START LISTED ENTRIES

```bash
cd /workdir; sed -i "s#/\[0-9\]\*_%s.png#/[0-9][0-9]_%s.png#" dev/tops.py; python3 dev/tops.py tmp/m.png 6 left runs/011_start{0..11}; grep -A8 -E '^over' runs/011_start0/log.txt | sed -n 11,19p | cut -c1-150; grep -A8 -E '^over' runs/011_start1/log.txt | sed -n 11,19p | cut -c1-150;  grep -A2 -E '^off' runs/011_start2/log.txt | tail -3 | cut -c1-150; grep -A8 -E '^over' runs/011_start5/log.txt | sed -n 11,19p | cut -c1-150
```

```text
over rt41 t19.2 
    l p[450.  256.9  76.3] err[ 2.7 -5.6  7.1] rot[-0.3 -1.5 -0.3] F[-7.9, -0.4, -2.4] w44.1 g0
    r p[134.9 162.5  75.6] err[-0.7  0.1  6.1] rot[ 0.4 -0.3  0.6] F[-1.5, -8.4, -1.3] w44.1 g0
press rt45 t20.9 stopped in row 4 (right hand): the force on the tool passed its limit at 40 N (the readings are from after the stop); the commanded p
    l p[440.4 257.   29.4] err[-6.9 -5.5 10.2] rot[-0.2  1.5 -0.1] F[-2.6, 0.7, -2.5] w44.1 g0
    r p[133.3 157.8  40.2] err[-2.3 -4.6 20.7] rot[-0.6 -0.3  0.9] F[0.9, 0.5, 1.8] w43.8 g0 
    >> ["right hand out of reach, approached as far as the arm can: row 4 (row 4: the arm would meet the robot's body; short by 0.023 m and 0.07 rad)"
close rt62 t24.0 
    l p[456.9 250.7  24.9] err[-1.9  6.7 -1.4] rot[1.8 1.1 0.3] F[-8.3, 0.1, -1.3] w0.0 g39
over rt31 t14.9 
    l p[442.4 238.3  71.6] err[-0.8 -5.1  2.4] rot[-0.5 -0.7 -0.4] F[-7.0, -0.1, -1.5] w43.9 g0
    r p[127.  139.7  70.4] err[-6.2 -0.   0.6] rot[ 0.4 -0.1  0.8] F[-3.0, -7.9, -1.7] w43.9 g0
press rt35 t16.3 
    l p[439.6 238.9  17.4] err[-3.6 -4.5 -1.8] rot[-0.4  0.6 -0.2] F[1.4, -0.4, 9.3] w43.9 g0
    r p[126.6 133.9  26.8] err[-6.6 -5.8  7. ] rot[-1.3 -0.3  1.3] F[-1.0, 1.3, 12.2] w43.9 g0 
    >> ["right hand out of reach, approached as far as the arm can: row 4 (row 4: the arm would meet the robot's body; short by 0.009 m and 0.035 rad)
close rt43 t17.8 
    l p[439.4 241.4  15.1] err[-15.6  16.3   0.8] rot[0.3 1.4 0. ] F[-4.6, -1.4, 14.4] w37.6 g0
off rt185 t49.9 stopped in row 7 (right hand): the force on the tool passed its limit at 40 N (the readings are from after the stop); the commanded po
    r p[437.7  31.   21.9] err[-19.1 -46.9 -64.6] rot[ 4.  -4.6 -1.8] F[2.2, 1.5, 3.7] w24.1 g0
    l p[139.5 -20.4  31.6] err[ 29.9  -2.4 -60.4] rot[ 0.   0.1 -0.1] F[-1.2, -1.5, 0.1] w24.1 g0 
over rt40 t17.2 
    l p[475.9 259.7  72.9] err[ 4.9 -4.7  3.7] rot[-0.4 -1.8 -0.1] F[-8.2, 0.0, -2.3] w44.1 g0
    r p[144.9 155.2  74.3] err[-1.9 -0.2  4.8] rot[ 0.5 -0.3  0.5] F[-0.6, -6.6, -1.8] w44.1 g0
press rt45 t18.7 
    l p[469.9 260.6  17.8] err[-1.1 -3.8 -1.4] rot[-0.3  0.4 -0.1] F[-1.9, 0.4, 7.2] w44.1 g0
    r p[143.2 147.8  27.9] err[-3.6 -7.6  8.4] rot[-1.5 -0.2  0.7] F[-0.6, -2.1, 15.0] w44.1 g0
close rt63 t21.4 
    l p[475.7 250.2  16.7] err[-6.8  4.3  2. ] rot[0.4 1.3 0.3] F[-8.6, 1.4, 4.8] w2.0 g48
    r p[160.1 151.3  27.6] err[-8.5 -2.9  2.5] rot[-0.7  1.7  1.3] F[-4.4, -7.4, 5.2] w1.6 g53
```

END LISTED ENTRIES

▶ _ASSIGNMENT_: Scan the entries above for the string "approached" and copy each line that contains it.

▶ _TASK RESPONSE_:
    >> ["right hand out of reach, approached as far as the arm can: row 4 (row 4: the arm would meet the robot's body; short by 0.023 m and 0.07 rad)"
    >> ["right hand out of reach, approached as far as the arm can: row 4 (row 4: the arm would meet the robot's body; short by 0.009 m and 0.035 rad)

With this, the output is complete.